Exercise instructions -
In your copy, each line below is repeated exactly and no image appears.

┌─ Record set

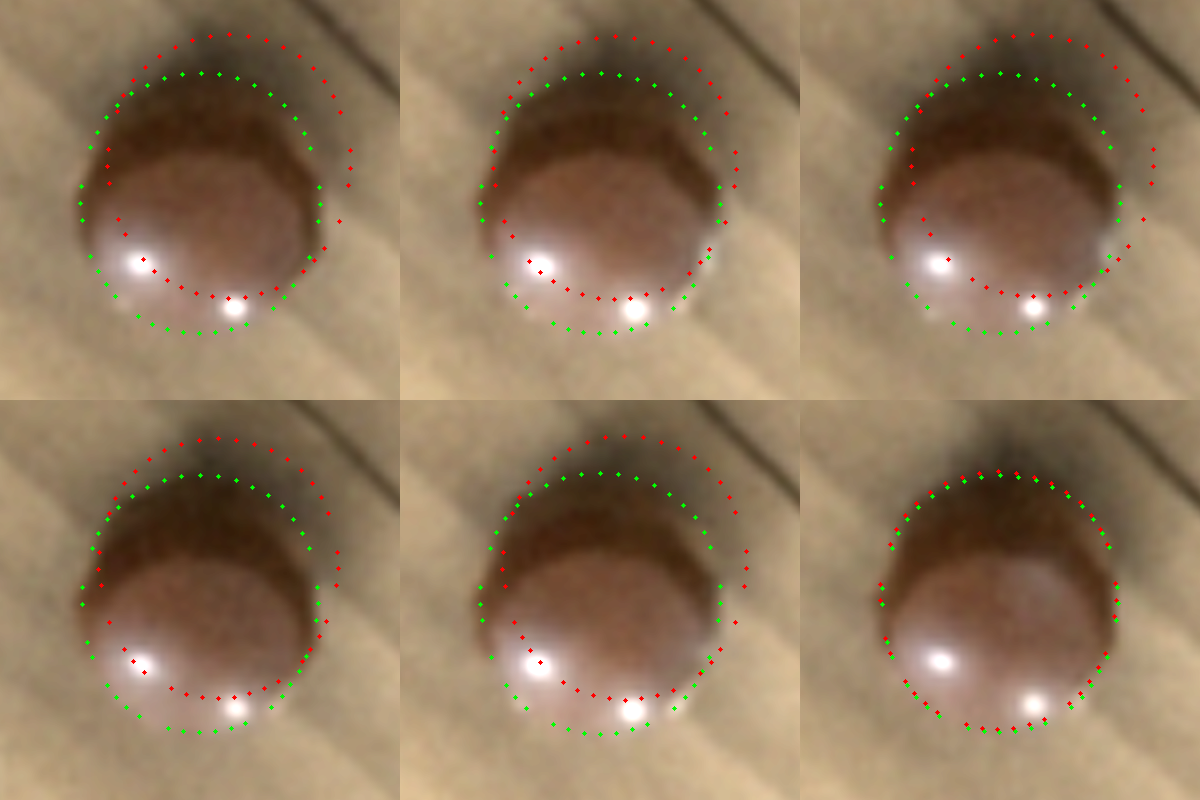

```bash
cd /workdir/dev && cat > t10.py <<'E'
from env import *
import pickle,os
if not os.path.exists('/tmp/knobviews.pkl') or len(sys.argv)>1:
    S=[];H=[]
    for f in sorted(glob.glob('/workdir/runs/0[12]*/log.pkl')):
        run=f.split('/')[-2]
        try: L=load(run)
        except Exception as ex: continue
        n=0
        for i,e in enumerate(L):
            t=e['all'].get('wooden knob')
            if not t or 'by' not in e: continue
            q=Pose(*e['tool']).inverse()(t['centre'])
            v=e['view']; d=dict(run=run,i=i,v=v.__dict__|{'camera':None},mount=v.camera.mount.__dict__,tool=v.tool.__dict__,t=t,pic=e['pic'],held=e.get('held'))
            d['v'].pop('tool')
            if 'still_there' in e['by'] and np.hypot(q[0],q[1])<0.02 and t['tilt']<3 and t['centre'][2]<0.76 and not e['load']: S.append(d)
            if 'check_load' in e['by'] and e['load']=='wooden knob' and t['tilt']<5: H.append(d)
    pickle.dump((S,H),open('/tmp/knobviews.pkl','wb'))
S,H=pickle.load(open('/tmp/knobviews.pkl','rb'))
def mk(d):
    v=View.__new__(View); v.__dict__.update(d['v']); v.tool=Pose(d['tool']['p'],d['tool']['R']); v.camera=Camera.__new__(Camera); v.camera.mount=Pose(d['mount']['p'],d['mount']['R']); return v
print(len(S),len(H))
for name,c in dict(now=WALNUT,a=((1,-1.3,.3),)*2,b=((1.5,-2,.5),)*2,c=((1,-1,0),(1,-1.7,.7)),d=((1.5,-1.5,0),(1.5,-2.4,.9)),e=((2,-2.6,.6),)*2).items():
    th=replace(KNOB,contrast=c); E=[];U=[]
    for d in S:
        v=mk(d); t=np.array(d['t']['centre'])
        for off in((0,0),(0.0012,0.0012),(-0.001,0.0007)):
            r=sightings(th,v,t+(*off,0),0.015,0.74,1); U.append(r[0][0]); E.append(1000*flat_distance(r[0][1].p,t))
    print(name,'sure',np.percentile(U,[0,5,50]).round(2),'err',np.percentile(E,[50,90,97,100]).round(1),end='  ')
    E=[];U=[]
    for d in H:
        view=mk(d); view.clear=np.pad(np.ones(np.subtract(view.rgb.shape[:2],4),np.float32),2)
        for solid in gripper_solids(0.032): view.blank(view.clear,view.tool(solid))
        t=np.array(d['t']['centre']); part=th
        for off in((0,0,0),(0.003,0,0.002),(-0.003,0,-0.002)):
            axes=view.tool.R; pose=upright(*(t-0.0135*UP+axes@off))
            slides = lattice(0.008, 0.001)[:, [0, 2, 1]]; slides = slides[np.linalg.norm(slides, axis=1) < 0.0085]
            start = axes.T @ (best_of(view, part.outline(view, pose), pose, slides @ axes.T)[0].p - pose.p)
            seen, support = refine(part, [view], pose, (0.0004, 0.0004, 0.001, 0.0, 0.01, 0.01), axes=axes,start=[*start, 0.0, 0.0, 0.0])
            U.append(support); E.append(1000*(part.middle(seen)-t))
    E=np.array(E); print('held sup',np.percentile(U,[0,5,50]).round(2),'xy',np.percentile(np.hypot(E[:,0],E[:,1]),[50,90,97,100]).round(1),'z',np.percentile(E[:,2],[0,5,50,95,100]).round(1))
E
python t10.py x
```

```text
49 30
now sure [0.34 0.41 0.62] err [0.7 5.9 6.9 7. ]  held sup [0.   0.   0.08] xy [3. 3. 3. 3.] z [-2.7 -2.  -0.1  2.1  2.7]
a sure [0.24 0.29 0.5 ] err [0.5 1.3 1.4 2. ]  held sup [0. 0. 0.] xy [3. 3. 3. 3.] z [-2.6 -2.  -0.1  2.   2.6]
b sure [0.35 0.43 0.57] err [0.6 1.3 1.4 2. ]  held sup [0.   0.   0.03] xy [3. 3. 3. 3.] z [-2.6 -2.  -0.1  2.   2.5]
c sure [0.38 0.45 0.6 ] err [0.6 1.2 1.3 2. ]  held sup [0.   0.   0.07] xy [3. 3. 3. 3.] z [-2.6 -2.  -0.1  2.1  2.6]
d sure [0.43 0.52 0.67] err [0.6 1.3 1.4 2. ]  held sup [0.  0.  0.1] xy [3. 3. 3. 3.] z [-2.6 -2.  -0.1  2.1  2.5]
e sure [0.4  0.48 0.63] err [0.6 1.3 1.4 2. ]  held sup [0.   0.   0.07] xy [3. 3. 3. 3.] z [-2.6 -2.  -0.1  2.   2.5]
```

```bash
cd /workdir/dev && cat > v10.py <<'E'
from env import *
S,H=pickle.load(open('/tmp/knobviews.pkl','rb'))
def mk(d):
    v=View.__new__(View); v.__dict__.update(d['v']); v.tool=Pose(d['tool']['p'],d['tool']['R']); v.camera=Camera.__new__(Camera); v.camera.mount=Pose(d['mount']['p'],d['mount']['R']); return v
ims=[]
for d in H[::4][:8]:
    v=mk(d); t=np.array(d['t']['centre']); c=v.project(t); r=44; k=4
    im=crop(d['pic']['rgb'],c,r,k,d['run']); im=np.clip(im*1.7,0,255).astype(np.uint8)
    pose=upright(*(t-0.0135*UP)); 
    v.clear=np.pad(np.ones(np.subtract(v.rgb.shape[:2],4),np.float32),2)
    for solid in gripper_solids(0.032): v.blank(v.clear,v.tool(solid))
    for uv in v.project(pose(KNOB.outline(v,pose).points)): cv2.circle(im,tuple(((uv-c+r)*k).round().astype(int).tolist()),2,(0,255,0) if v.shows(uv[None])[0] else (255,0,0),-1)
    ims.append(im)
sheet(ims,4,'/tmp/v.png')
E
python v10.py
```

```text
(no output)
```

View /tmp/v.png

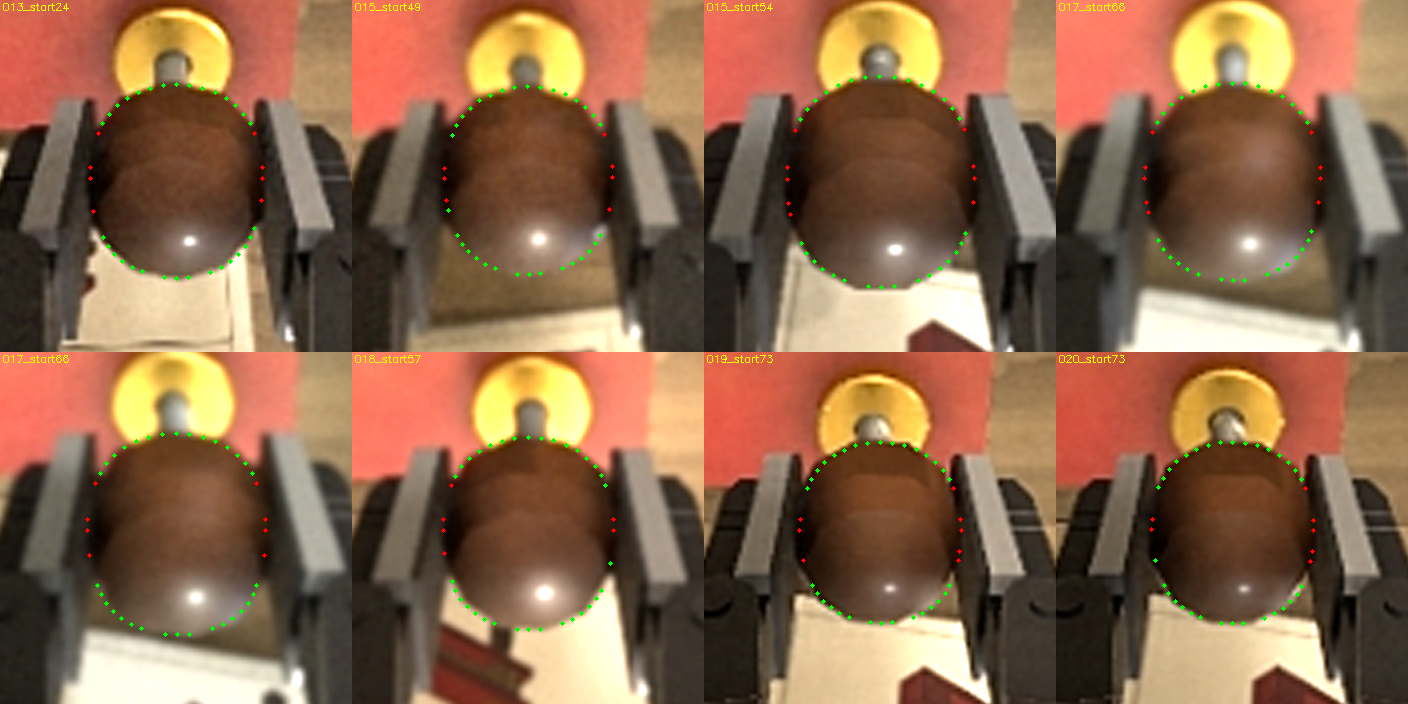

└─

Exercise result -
```bash
cd /workdir/dev && cat > t10.py <<'E'
from env import *
import pickle,os
if not os.path.exists('/tmp/knobviews.pkl') or len(sys.argv)>1:
    S=[];H=[]
    for f in sorted(glob.glob('/workdir/runs/0[12]*/log.pkl')):
        run=f.split('/')[-2]
        try: L=load(run)
        except Exception as ex: continue
        n=0
        for i,e in enumerate(L):
            t=e['all'].get('wooden knob')
            if not t or 'by' not in e: continue
            q=Pose(*e['tool']).inverse()(t['centre'])
            v=e['view']; d=dict(run=run,i=i,v=v.__dict__|{'camera':None},mount=v.camera.mount.__dict__,tool=v.tool.__dict__,t=t,pic=e['pic'],held=e.get('held'))
            d['v'].pop('tool')
            if 'still_there' in e['by'] and np.hypot(q[0],q[1])<0.02 and t['tilt']<3 and t['centre'][2]<0.76 and not e['load']: S.append(d)
            if 'check_load' in e['by'] and e['load']=='wooden knob' and t['tilt']<5: H.append(d)
    pickle.dump((S,H),open('/tmp/knobviews.pkl','wb'))
S,H=pickle.load(open('/tmp/knobviews.pkl','rb'))
def mk(d):
    v=View.__new__(View); v.__dict__.update(d['v']); v.tool=Pose(d['tool']['p'],d['tool']['R']); v.camera=Camera.__new__(Camera); v.camera.mount=Pose(d['mount']['p'],d['mount']['R']); return v
print(len(S),len(H))
for name,c in dict(now=WALNUT,a=((1,-1.3,.3),)*2,b=((1.5,-2,.5),)*2,c=((1,-1,0),(1,-1.7,.7)),d=((1.5,-1.5,0),(1.5,-2.4,.9)),e=((2,-2.6,.6),)*2).items():
    th=replace(KNOB,contrast=c); E=[];U=[]
    for d in S:
        v=mk(d); t=np.array(d['t']['centre'])
        for off in((0,0),(0.0012,0.0012),(-0.001,0.0007)):
            r=sightings(th,v,t+(*off,0),0.015,0.74,1); U.append(r[0][0]); E.append(1000*flat_distance(r[0][1].p,t))
    print(name,'sure',np.percentile(U,[0,5,50]).round(2),'err',np.percentile(E,[50,90,97,100]).round(1),end='  ')
    E=[];U=[]
    for d in H:
        view=mk(d); view.clear=np.pad(np.ones(np.subtract(view.rgb.shape[:2],4),np.float32),2)
        for solid in gripper_solids(0.032): view.blank(view.clear,view.tool(solid))
        t=np.array(d['t']['centre']); part=th
        for off in((0,0,0),(0.003,0,0.002),(-0.003,0,-0.002)):
            axes=view.tool.R; pose=upright(*(t-0.0135*UP+axes@off))
            slides = lattice(0.008, 0.001)[:, [0, 2, 1]]; slides = slides[np.linalg.norm(slides, axis=1) < 0.0085]
            start = axes.T @ (best_of(view, part.outline(view, pose), pose, slides @ axes.T)[0].p - pose.p)
            seen, support = refine(part, [view], pose, (0.0004, 0.0004, 0.001, 0.0, 0.01, 0.01), axes=axes,start=[*start, 0.0, 0.0, 0.0])
            U.append(support); E.append(1000*(part.middle(seen)-t))
    E=np.array(E); print('held sup',np.percentile(U,[0,5,50]).round(2),'xy',np.percentile(np.hypot(E[:,0],E[:,1]),[50,90,97,100]).round(1),'z',np.percentile(E[:,2],[0,5,50,95,100]).round(1))
E
python t10.py x
```

```text
49 30
now sure [0.34 0.41 0.62] err [0.7 5.9 6.9 7. ]  held sup [0.   0.   0.08] xy [3. 3. 3. 3.] z [-2.7 -2.  -0.1  2.1  2.7]
a sure [0.24 0.29 0.5 ] err [0.5 1.3 1.4 2. ]  held sup [0. 0. 0.] xy [3. 3. 3. 3.] z [-2.6 -2.  -0.1  2.   2.6]
b sure [0.35 0.43 0.57] err [0.6 1.3 1.4 2. ]  held sup [0.   0.   0.03] xy [3. 3. 3. 3.] z [-2.6 -2.  -0.1  2.   2.5]
c sure [0.38 0.45 0.6 ] err [0.6 1.2 1.3 2. ]  held sup [0.   0.   0.07] xy [3. 3. 3. 3.] z [-2.6 -2.  -0.1  2.1  2.6]
d sure [0.43 0.52 0.67] err [0.6 1.3 1.4 2. ]  held sup [0.  0.  0.1] xy [3. 3. 3. 3.] z [-2.6 -2.  -0.1  2.1  2.5]
e sure [0.4  0.48 0.63] err [0.6 1.3 1.4 2. ]  held sup [0.   0.   0.07] xy [3. 3. 3. 3.] z [-2.6 -2.  -0.1  2.   2.5]
```

```bash
cd /workdir/dev && cat > v10.py <<'E'
from env import *
S,H=pickle.load(open('/tmp/knobviews.pkl','rb'))
def mk(d):
    v=View.__new__(View); v.__dict__.update(d['v']); v.tool=Pose(d['tool']['p'],d['tool']['R']); v.camera=Camera.__new__(Camera); v.camera.mount=Pose(d['mount']['p'],d['mount']['R']); return v
ims=[]
for d in H[::4][:8]:
    v=mk(d); t=np.array(d['t']['centre']); c=v.project(t); r=44; k=4
    im=crop(d['pic']['rgb'],c,r,k,d['run']); im=np.clip(im*1.7,0,255).astype(np.uint8)
    pose=upright(*(t-0.0135*UP)); 
    v.clear=np.pad(np.ones(np.subtract(v.rgb.shape[:2],4),np.float32),2)
    for solid in gripper_solids(0.032): v.blank(v.clear,v.tool(solid))
    for uv in v.project(pose(KNOB.outline(v,pose).points)): cv2.circle(im,tuple(((uv-c+r)*k).round().astype(int).tolist()),2,(0,255,0) if v.shows(uv[None])[0] else (255,0,0),-1)
    ims.append(im)
sheet(ims,4,'/tmp/v.png')
E
python v10.py
```

```text
(no output)
```

View /tmp/v.png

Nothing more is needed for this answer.